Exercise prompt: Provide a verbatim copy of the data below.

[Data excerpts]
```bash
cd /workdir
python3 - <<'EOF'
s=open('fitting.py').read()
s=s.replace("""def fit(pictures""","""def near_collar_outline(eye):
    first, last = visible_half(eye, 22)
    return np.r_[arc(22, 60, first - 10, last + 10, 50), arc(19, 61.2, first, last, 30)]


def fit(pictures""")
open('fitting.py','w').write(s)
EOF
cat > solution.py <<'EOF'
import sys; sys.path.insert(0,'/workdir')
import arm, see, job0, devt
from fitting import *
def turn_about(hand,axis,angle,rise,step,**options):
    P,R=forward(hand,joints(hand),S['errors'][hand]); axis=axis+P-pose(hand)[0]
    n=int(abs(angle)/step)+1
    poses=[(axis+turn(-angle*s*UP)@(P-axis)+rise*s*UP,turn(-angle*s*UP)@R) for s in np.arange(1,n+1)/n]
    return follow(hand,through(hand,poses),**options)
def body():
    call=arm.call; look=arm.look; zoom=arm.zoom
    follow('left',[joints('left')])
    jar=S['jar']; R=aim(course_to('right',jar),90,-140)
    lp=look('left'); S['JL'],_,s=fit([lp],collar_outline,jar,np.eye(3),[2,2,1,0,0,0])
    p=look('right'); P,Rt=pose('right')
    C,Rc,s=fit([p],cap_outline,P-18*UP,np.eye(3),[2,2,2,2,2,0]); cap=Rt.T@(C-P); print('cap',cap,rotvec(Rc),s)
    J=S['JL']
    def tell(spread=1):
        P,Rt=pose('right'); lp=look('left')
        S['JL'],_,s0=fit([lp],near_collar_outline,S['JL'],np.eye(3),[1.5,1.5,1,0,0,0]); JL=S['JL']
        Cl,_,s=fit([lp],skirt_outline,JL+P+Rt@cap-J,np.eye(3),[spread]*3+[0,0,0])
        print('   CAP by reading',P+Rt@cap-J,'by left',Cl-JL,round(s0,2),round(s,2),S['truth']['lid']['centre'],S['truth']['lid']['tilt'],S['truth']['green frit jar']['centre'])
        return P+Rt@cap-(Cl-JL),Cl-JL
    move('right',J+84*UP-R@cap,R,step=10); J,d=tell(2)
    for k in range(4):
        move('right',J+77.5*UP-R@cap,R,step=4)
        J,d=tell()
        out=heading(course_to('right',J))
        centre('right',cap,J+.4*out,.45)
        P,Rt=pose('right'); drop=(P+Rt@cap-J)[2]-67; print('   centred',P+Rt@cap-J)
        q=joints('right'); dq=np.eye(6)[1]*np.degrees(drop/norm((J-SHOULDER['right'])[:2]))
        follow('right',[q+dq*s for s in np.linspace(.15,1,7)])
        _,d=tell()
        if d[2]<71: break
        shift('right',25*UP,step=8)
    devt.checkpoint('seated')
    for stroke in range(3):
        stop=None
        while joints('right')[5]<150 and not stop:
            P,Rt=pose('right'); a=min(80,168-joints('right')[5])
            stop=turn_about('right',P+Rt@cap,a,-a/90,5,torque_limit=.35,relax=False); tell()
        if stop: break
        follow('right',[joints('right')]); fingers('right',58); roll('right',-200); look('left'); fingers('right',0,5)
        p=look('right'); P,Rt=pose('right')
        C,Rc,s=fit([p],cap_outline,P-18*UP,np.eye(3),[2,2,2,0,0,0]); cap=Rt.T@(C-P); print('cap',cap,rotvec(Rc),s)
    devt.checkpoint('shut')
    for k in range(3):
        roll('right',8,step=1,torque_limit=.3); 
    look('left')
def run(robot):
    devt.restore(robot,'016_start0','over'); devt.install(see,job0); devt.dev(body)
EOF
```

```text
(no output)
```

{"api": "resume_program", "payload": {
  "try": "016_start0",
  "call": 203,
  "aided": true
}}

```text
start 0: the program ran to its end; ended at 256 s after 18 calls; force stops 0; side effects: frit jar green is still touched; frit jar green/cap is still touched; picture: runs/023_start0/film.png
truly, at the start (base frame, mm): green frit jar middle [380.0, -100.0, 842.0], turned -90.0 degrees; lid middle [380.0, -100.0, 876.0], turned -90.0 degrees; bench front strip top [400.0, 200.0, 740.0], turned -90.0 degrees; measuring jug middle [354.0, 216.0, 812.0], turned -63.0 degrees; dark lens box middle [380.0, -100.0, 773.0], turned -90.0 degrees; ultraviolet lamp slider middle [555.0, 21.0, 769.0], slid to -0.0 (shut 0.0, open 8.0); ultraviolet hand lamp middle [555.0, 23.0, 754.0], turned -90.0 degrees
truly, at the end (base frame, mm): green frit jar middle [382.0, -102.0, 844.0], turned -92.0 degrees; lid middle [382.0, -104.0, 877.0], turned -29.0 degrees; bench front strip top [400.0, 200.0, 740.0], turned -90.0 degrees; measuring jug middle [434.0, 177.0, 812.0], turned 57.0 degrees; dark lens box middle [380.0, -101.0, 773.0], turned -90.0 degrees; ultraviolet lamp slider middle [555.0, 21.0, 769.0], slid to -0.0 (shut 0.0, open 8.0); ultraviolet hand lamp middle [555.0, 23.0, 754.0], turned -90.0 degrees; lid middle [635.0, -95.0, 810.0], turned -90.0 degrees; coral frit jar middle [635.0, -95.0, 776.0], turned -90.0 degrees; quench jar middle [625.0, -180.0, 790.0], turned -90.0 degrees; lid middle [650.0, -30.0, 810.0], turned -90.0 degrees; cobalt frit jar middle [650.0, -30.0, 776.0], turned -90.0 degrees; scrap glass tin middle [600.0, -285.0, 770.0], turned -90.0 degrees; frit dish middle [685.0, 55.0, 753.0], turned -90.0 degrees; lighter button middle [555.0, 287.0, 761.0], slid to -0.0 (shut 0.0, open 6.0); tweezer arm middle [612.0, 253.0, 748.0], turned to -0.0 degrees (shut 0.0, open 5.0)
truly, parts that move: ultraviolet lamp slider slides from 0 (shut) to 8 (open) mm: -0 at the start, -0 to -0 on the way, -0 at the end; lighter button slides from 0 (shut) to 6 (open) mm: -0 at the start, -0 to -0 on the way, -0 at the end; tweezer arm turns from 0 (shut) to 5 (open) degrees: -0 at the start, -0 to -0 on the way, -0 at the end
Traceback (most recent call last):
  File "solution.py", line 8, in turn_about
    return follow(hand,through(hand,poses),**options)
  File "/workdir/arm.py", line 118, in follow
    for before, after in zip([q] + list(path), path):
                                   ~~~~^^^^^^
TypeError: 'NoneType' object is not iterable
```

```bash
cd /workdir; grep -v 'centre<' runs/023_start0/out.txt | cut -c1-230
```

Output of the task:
```bash
cd /workdir
python3 - <<'EOF'
s=open('fitting.py').read()
s=s.replace("""def fit(pictures""","""def near_collar_outline(eye):
    first, last = visible_half(eye, 22)
    return np.r_[arc(22, 60, first - 10, last + 10, 50), arc(19, 61.2, first, last, 30)]


def fit(pictures""")
open('fitting.py','w').write(s)
EOF
cat > solution.py <<'EOF'
import sys; sys.path.insert(0,'/workdir')
import arm, see, job0, devt
from fitting import *
def turn_about(hand,axis,angle,rise,step,**options):
    P,R=forward(hand,joints(hand),S['errors'][hand]); axis=axis+P-pose(hand)[0]
    n=int(abs(angle)/step)+1
    poses=[(axis+turn(-angle*s*UP)@(P-axis)+rise*s*UP,turn(-angle*s*UP)@R) for s in np.arange(1,n+1)/n]
    return follow(hand,through(hand,poses),**options)
def body():
    call=arm.call; look=arm.look; zoom=arm.zoom
    follow('left',[joints('left')])
    jar=S['jar']; R=aim(course_to('right',jar),90,-140)
    lp=look('left'); S['JL'],_,s=fit([lp],collar_outline,jar,np.eye(3),[2,2,1,0,0,0])
    p=look('right'); P,Rt=pose('right')
    C,Rc,s=fit([p],cap_outline,P-18*UP,np.eye(3),[2,2,2,2,2,0]); cap=Rt.T@(C-P); print('cap',cap,rotvec(Rc),s)
    J=S['JL']
    def tell(spread=1):
        P,Rt=pose('right'); lp=look('left')
        S['JL'],_,s0=fit([lp],near_collar_outline,S['JL'],np.eye(3),[1.5,1.5,1,0,0,0]); JL=S['JL']
        Cl,_,s=fit([lp],skirt_outline,JL+P+Rt@cap-J,np.eye(3),[spread]*3+[0,0,0])
        print('   CAP by reading',P+Rt@cap-J,'by left',Cl-JL,round(s0,2),round(s,2),S['truth']['lid']['centre'],S['truth']['lid']['tilt'],S['truth']['green frit jar']['centre'])
        return P+Rt@cap-(Cl-JL),Cl-JL
    move('right',J+84*UP-R@cap,R,step=10); J,d=tell(2)
    for k in range(4):
        move('right',J+77.5*UP-R@cap,R,step=4)
        J,d=tell()
        out=heading(course_to('right',J))
        centre('right',cap,J+.4*out,.45)
        P,Rt=pose('right'); drop=(P+Rt@cap-J)[2]-67; print('   centred',P+Rt@cap-J)
        q=joints('right'); dq=np.eye(6)[1]*np.degrees(drop/norm((J-SHOULDER['right'])[:2]))
        follow('right',[q+dq*s for s in np.linspace(.15,1,7)])
        _,d=tell()
        if d[2]<71: break
        shift('right',25*UP,step=8)
    devt.checkpoint('seated')
    for stroke in range(3):
        stop=None
        while joints('right')[5]<150 and not stop:
            P,Rt=pose('right'); a=min(80,168-joints('right')[5])
            stop=turn_about('right',P+Rt@cap,a,-a/90,5,torque_limit=.35,relax=False); tell()
        if stop: break
        follow('right',[joints('right')]); fingers('right',58); roll('right',-200); look('left'); fingers('right',0,5)
        p=look('right'); P,Rt=pose('right')
        C,Rc,s=fit([p],cap_outline,P-18*UP,np.eye(3),[2,2,2,0,0,0]); cap=Rt.T@(C-P); print('cap',cap,rotvec(Rc),s)
    devt.checkpoint('shut')
    for k in range(3):
        roll('right',8,step=1,torque_limit=.3); 
    look('left')
def run(robot):
    devt.restore(robot,'016_start0','over'); devt.install(see,job0); devt.dev(body)
EOF
```

```text
(no output)
```

{"api": "resume_program", "payload": {
  "try": "016_start0",
  "call": 203,
  "aided": true
}}

```text
start 0: the program ran to its end; ended at 256 s after 18 calls; force stops 0; side effects: frit jar green is still touched; frit jar green/cap is still touched; picture: runs/023_start0/film.png
truly, at the start (base frame, mm): green frit jar middle [380.0, -100.0, 842.0], turned -90.0 degrees; lid middle [380.0, -100.0, 876.0], turned -90.0 degrees; bench front strip top [400.0, 200.0, 740.0], turned -90.0 degrees; measuring jug middle [354.0, 216.0, 812.0], turned -63.0 degrees; dark lens box middle [380.0, -100.0, 773.0], turned -90.0 degrees; ultraviolet lamp slider middle [555.0, 21.0, 769.0], slid to -0.0 (shut 0.0, open 8.0); ultraviolet hand lamp middle [555.0, 23.0, 754.0], turned -90.0 degrees
truly, at the end (base frame, mm): green frit jar middle [382.0, -102.0, 844.0], turned -92.0 degrees; lid middle [382.0, -104.0, 877.0], turned -29.0 degrees; bench front strip top [400.0, 200.0, 740.0], turned -90.0 degrees; measuring jug middle [434.0, 177.0, 812.0], turned 57.0 degrees; dark lens box middle [380.0, -101.0, 773.0], turned -90.0 degrees; ultraviolet lamp slider middle [555.0, 21.0, 769.0], slid to -0.0 (shut 0.0, open 8.0); ultraviolet hand lamp middle [555.0, 23.0, 754.0], turned -90.0 degrees; lid middle [635.0, -95.0, 810.0], turned -90.0 degrees; coral frit jar middle [635.0, -95.0, 776.0], turned -90.0 degrees; quench jar middle [625.0, -180.0, 790.0], turned -90.0 degrees; lid middle [650.0, -30.0, 810.0], turned -90.0 degrees; cobalt frit jar middle [650.0, -30.0, 776.0], turned -90.0 degrees; scrap glass tin middle [600.0, -285.0, 770.0], turned -90.0 degrees; frit dish middle [685.0, 55.0, 753.0], turned -90.0 degrees; lighter button middle [555.0, 287.0, 761.0], slid to -0.0 (shut 0.0, open 6.0); tweezer arm middle [612.0, 253.0, 748.0], turned to -0.0 degrees (shut 0.0, open 5.0)
truly, parts that move: ultraviolet lamp slider slides from 0 (shut) to 8 (open) mm: -0 at the start, -0 to -0 on the way, -0 at the end; lighter button slides from 0 (shut) to 6 (open) mm: -0 at the start, -0 to -0 on the way, -0 at the end; tweezer arm turns from 0 (shut) to 5 (open) degrees: -0 at the start, -0 to -0 on the way, -0 at the end
Traceback (most recent call last):
  File "solution.py", line 8, in turn_about
    return follow(hand,through(hand,poses),**options)
  File "/workdir/arm.py", line 118, in follow
    for before, after in zip([q] + list(path), path):
                                   ~~~~^^^^^^
TypeError: 'NoneType' object is not iterable
```

```bash
cd /workdir; grep -v 'centre<' runs/023_start0/out.txt | cut -c1-230
```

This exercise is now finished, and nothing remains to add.